BERLIN (ks). Die Gesundheitsexperten von CDU und CSU haben die Vorschläge der CDU-Politiker Jens Spahn und Michael Hennrich für eine Reform der Arzneimittelpreisfindung miteinander abgestimmt und überarbeitet. In einem gemeinsamen Papier äußern sie weiterhin Bedenken gegen die Folgewirkungen von Rabattverträgen. Zugleich werden die Verträge als wichtiges Wettbewerbselement gewürdigt, das aber überarbeitet werden müsse.
Jens Spahn hatte dafür plädiert, Rabattverträge künftig vornehmlich im Rahmen besonderer Versorgungs­formen zum Einsatz kommen zu ­lassen .
Foto: Büro Jens Spahn

Bereits vor gut drei Wochen hatten Spahn und Hennrich ihre Vorschläge unterbreitet (siehe AZ 2010, Nr. 11,
S. 1)
. Nun haben sich die CDU-Politiker mit den Kollegen der CSU abgestimmt: Das jetzt vorliegende Papier ist auch vom stellvertretenden Unionsfraktionschef Johannes Singhammer und dem Vorsitzenden des CSU-Arbeitskreises Arbeit, Soziales und Gesundheit Max Straubinger unterzeichnet und von der Fraktionsspitze abgesegnet.

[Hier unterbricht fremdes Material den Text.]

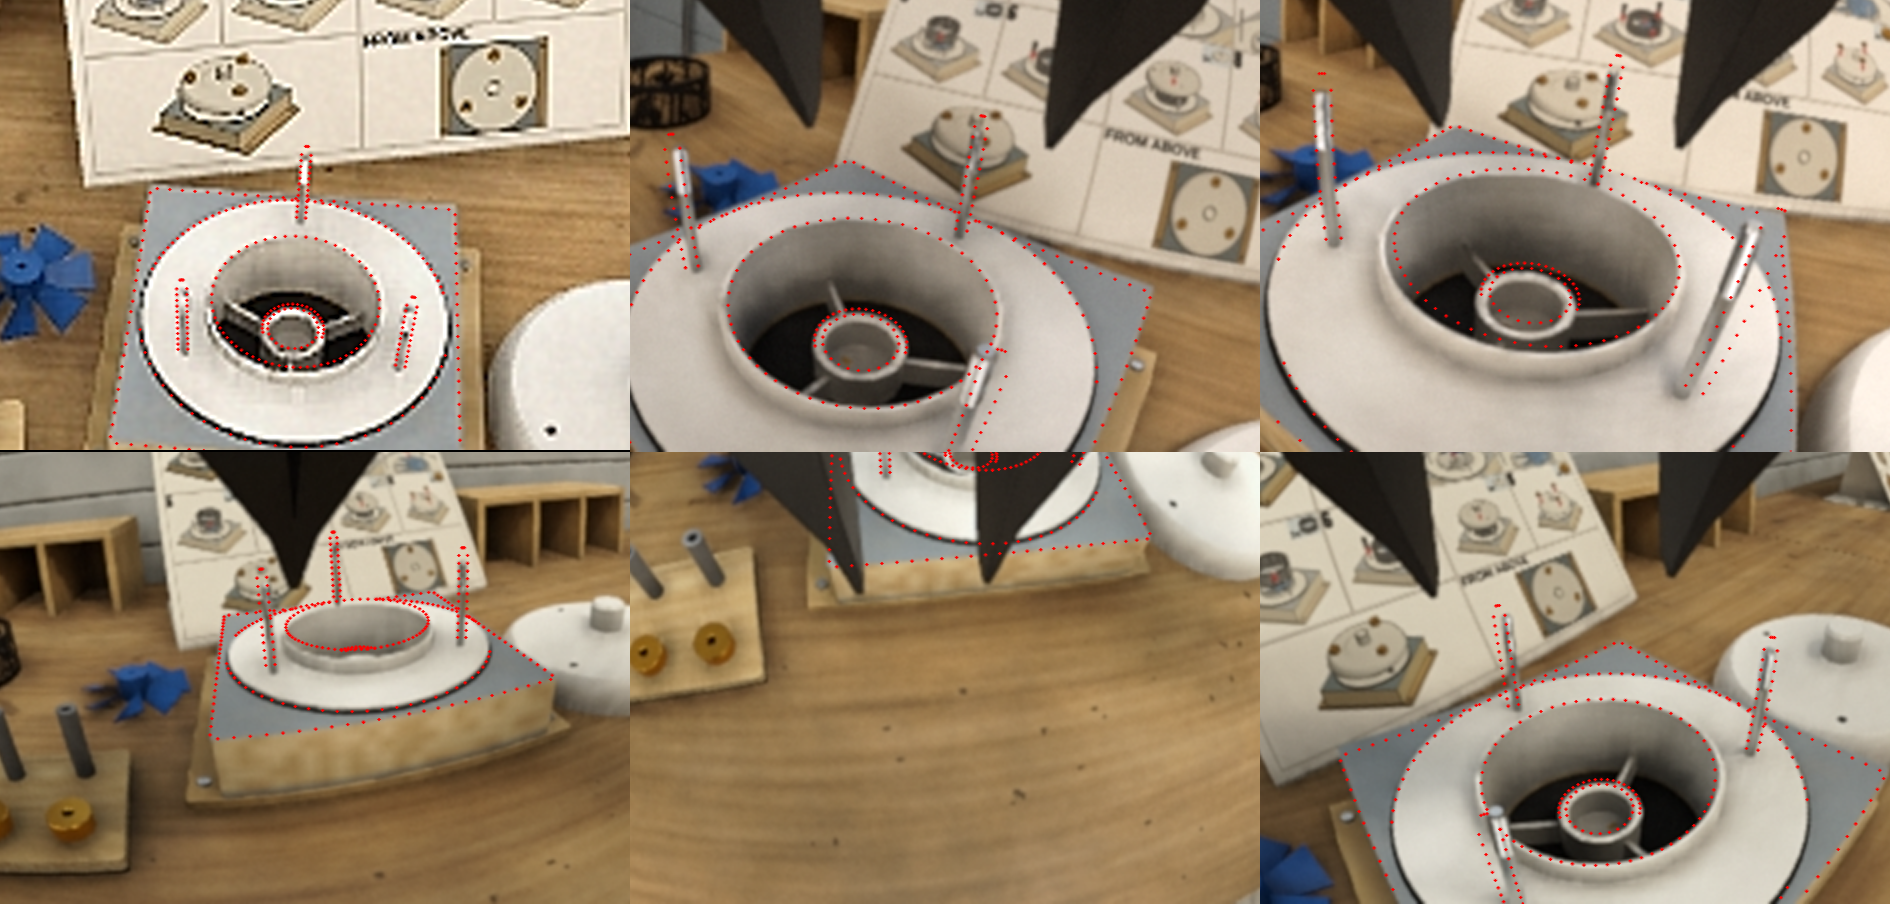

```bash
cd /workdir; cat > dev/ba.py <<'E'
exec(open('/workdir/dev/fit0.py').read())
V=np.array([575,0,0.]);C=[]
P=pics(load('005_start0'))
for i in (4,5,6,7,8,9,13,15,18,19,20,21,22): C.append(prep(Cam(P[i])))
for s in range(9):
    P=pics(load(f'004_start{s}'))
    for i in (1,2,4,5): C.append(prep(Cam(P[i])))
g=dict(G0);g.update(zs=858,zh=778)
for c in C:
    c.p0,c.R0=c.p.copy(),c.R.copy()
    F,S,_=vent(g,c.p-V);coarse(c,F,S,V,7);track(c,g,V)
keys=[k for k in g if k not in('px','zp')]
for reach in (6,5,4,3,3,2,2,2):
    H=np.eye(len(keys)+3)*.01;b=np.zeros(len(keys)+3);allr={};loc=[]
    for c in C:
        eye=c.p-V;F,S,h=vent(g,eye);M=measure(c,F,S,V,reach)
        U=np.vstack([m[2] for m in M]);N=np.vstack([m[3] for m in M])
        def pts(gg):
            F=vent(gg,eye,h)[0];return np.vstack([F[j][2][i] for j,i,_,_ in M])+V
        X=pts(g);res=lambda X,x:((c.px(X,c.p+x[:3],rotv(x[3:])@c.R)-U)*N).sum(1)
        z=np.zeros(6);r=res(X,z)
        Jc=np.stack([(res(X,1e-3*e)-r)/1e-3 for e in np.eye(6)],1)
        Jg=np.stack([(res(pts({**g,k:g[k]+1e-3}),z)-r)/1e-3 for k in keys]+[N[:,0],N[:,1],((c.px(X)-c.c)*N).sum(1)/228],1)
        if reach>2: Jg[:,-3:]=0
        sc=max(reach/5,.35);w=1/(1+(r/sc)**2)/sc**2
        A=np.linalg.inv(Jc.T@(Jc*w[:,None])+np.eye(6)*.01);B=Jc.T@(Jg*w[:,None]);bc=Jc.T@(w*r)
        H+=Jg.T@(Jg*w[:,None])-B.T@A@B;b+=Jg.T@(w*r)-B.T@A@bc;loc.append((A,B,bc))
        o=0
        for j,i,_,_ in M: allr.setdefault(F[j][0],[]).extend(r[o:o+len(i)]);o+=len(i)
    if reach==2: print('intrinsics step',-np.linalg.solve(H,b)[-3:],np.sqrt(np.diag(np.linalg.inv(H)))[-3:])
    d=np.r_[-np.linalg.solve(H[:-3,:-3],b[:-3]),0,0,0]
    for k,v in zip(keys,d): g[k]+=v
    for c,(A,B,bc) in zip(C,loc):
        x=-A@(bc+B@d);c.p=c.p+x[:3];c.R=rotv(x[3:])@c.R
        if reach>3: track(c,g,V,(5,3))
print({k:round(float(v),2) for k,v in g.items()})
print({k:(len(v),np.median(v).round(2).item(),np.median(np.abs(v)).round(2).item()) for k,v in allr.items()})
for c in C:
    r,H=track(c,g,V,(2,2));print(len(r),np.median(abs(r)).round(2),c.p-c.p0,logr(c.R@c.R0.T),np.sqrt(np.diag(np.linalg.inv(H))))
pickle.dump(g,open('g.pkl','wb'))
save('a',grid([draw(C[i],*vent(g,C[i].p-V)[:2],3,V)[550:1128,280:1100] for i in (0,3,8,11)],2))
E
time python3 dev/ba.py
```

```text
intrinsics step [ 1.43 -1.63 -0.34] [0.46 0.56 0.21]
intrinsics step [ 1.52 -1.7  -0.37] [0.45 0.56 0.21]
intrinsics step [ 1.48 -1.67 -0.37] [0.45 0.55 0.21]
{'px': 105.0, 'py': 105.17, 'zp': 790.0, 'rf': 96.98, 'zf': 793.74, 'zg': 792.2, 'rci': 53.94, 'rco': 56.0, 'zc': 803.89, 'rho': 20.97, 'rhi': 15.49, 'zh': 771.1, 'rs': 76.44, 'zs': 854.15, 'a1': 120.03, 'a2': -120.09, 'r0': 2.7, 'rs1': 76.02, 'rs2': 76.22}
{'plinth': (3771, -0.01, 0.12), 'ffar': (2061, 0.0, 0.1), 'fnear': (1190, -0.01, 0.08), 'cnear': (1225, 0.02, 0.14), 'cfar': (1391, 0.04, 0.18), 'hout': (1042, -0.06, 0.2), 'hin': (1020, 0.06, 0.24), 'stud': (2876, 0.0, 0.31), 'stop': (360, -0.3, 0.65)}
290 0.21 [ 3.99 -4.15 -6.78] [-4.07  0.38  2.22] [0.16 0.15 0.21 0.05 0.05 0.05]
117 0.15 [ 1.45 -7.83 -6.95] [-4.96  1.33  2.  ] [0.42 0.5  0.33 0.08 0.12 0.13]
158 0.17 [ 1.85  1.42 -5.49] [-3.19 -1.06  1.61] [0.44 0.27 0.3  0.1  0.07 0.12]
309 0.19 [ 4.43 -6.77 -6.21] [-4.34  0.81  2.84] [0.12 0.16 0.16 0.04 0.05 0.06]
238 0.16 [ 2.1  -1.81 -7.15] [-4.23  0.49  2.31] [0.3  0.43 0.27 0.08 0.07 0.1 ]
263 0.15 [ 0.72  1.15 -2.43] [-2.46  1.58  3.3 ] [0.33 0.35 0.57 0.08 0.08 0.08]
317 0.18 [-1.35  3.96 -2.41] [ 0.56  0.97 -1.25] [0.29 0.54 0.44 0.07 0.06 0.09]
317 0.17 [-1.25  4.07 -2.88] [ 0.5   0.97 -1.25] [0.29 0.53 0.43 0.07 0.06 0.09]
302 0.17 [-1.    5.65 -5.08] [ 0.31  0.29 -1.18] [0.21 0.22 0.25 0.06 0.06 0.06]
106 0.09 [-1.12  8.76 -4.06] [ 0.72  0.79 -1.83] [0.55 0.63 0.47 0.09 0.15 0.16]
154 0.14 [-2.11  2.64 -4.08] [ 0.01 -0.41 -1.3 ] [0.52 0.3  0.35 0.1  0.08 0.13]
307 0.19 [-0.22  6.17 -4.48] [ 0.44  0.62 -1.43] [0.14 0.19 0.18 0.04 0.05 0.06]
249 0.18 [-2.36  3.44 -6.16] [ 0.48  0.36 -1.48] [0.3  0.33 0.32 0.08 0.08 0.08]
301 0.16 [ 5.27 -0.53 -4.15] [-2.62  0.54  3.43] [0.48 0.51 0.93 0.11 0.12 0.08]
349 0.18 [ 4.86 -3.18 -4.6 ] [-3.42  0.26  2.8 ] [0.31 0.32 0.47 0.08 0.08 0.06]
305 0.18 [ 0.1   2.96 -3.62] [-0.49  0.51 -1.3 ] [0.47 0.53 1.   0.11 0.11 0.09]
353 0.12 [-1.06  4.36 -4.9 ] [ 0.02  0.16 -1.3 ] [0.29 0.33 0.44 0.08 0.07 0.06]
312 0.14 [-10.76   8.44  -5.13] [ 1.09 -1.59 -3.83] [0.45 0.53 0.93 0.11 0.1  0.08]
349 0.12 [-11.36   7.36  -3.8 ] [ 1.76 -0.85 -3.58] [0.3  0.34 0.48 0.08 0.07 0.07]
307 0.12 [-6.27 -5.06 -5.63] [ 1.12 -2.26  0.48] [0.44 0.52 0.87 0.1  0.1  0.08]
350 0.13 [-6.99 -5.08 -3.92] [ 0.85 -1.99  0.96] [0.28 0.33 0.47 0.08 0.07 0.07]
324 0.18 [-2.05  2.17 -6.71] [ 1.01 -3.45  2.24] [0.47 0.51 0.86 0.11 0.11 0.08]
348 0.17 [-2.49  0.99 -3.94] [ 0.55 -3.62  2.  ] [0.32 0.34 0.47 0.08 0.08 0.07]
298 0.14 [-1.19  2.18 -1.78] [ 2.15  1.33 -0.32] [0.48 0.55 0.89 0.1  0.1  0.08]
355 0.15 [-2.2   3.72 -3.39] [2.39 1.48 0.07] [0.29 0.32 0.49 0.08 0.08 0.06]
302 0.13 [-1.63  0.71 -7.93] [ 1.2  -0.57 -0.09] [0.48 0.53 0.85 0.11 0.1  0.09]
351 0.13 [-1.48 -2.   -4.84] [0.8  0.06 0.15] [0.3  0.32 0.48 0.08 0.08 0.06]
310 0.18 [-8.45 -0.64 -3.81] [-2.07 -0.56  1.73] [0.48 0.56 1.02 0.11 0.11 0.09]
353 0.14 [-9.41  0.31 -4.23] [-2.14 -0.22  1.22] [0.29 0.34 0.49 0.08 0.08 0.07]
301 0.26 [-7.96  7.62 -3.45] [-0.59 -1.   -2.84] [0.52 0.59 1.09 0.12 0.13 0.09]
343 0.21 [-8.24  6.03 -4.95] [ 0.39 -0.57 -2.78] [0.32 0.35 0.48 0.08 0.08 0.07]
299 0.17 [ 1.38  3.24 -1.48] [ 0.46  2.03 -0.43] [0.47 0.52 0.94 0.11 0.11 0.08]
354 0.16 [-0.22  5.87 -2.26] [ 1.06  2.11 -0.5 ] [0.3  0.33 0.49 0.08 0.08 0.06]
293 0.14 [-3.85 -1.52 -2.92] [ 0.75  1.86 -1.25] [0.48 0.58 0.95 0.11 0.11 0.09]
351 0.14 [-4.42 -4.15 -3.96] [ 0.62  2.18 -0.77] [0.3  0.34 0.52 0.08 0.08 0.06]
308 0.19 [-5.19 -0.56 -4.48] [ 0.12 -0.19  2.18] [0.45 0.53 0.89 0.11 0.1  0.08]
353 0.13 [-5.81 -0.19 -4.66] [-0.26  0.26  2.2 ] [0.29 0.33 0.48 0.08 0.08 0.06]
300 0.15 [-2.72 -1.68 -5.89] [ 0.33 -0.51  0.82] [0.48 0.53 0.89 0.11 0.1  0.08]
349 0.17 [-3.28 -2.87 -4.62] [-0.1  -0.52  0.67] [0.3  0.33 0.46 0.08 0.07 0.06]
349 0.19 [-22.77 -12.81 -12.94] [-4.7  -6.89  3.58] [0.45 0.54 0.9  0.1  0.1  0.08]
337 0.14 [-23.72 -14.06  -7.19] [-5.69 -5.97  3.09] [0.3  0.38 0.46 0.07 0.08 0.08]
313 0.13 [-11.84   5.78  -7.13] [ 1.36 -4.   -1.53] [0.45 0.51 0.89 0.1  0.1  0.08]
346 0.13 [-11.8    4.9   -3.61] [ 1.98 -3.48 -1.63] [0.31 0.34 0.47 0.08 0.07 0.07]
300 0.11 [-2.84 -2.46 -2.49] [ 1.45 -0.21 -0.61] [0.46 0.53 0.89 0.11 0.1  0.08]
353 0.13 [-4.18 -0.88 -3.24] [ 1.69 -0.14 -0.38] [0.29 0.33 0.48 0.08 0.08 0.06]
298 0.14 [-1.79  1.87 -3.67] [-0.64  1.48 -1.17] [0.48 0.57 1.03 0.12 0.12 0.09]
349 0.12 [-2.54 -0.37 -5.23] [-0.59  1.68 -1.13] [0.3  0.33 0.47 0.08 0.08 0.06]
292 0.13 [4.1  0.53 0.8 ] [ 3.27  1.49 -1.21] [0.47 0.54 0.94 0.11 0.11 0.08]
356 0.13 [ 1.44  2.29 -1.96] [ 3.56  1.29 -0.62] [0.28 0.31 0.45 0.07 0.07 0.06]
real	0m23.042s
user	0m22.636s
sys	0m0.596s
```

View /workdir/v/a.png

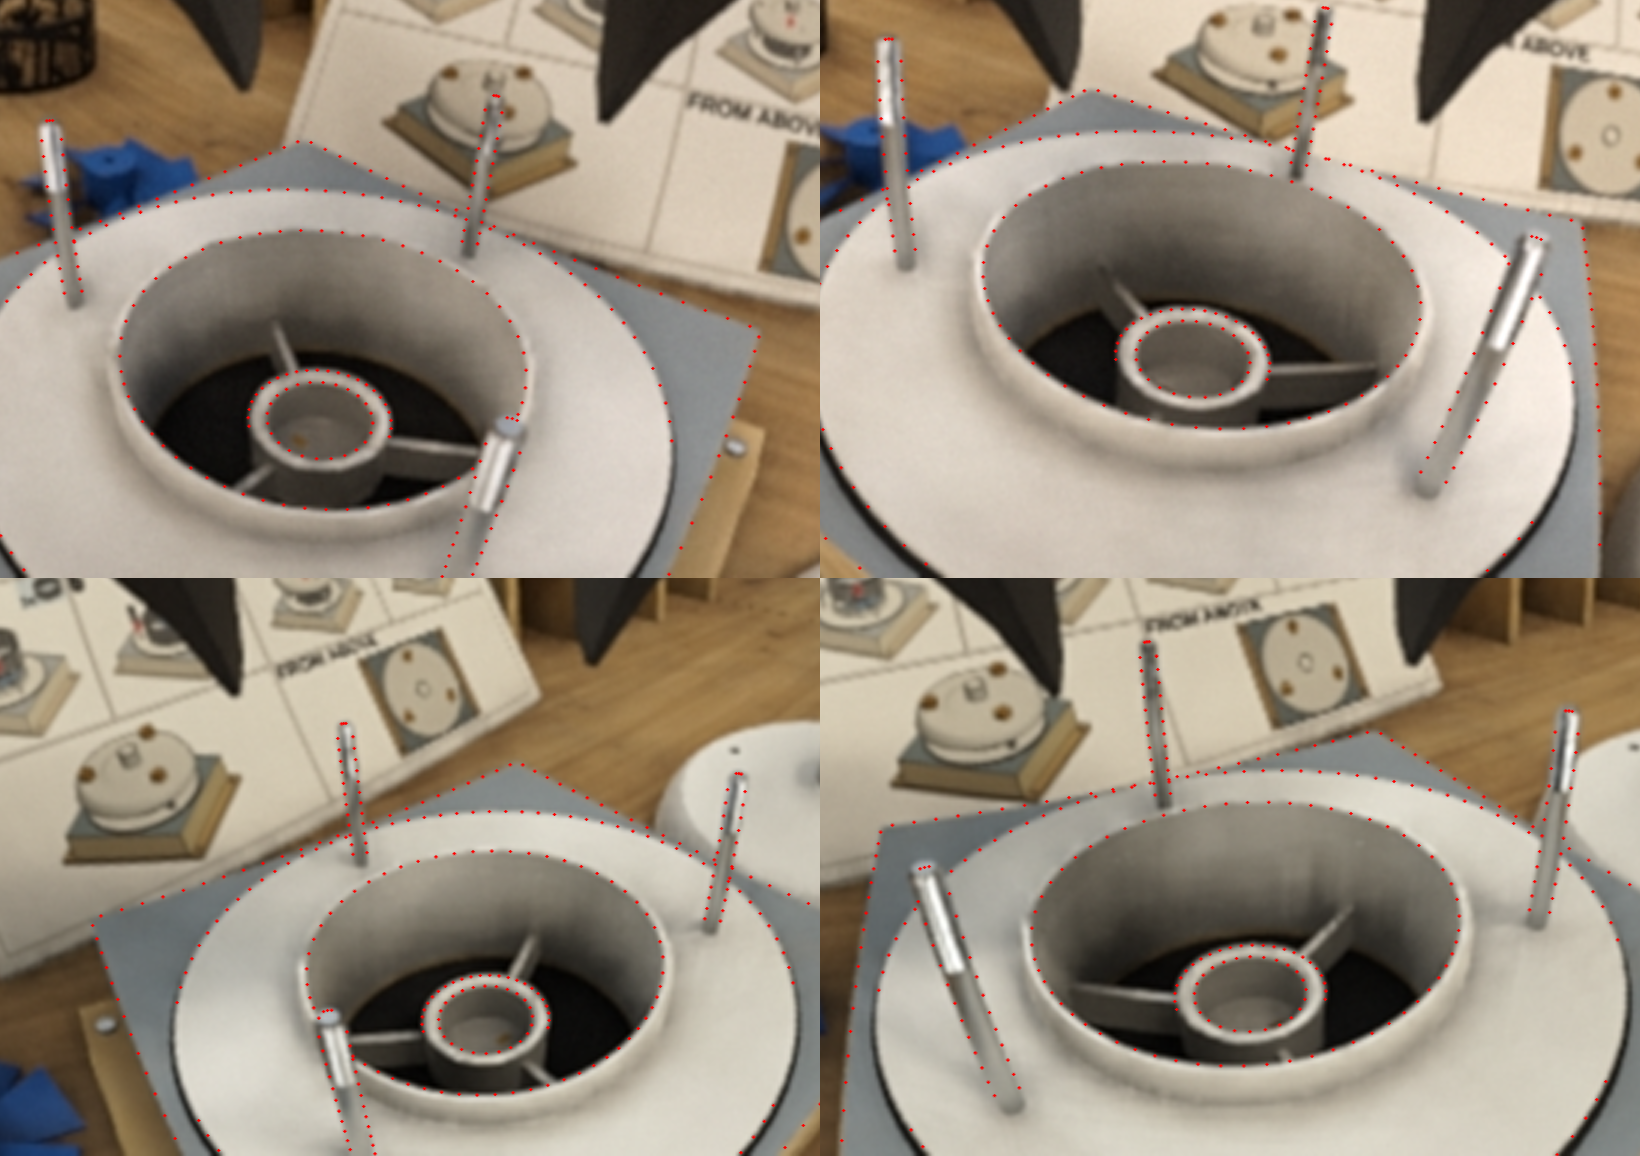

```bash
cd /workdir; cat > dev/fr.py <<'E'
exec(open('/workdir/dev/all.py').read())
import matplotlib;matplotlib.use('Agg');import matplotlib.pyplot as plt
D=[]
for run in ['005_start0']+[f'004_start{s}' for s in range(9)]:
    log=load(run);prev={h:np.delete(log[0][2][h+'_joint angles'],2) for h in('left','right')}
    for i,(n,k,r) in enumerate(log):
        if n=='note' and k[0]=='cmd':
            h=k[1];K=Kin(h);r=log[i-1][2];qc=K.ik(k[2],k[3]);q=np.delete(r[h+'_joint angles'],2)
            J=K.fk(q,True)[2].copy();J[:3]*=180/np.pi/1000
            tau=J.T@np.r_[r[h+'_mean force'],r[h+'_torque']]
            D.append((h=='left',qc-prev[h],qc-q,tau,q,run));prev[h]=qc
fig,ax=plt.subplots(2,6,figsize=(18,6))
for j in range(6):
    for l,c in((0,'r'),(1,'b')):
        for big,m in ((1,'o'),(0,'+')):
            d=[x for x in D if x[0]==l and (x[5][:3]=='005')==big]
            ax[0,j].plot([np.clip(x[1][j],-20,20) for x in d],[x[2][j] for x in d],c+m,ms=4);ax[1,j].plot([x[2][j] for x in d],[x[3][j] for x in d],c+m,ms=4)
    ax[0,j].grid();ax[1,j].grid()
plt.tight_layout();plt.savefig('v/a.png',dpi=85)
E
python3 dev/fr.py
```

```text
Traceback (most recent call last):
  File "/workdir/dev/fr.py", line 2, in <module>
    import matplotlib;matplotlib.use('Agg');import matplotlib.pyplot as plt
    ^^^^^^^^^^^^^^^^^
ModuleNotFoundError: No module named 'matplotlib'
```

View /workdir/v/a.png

Kein generelles Substitutionsgebot bei Rabattarzneien

Die ursprüngliche kritische Vorrede zum Instrument der Rabattverträge im generischen Bereich bleibt im neuen Konzept erhalten. Hingewiesen wird insbesondere auf die negativen Auswirkungen auf die Patientencompliance und die Gefahr einer Oligopolbildung in der Generikabranche. Allerdings wurden die ursprünglichen Vorschläge entschärft. Es heißt nun, es sei "notwendig, die Regelungen zu Rabattverträgen mit dem Ziel einer besseren Transparenz und Wettbewerbsgerechtigkeit zu überarbeiten". Spahn und Hennrich hatten zunächst dafür plädiert, Rabattverträge künftig vornehmlich im Rahmen besonderer Versorgungsformen wie der Integrierten Versorgung zum Einsatz kommen zu lassen – diese Passage findet sich im neuen Papier nicht mehr. Zudem sollte – um das Festbetragssystem zu stärken – das generelle Substitutionsgebot bei Rabattverträgen entfallen. Nunmehr heißt es, die Austauschpflicht der Apotheker solle entfallen, "soweit es sich um Arzneimittel handelt, die einer Festbetragsregelung unterliegen". Sparen will die Union dennoch – zusätzliche Rabatte sollen ersatzweise dafür sorgen, dass das durch die bestehenden Rabattverträge ausgeschöpfte Einsparvolumen der Versichertengemeinschaft erhalten bleibt: Per Gesetz soll dazu der Rabatt für Generika um mindestens zehn Prozent erhöht werden (von 10% auf 20% bei Generika in einer Festbetragsregelung und von 16% auf 26% bei Generika ohne Festbetragsregelung), damit einhergehen soll ein dreijähriges Preismoratorium.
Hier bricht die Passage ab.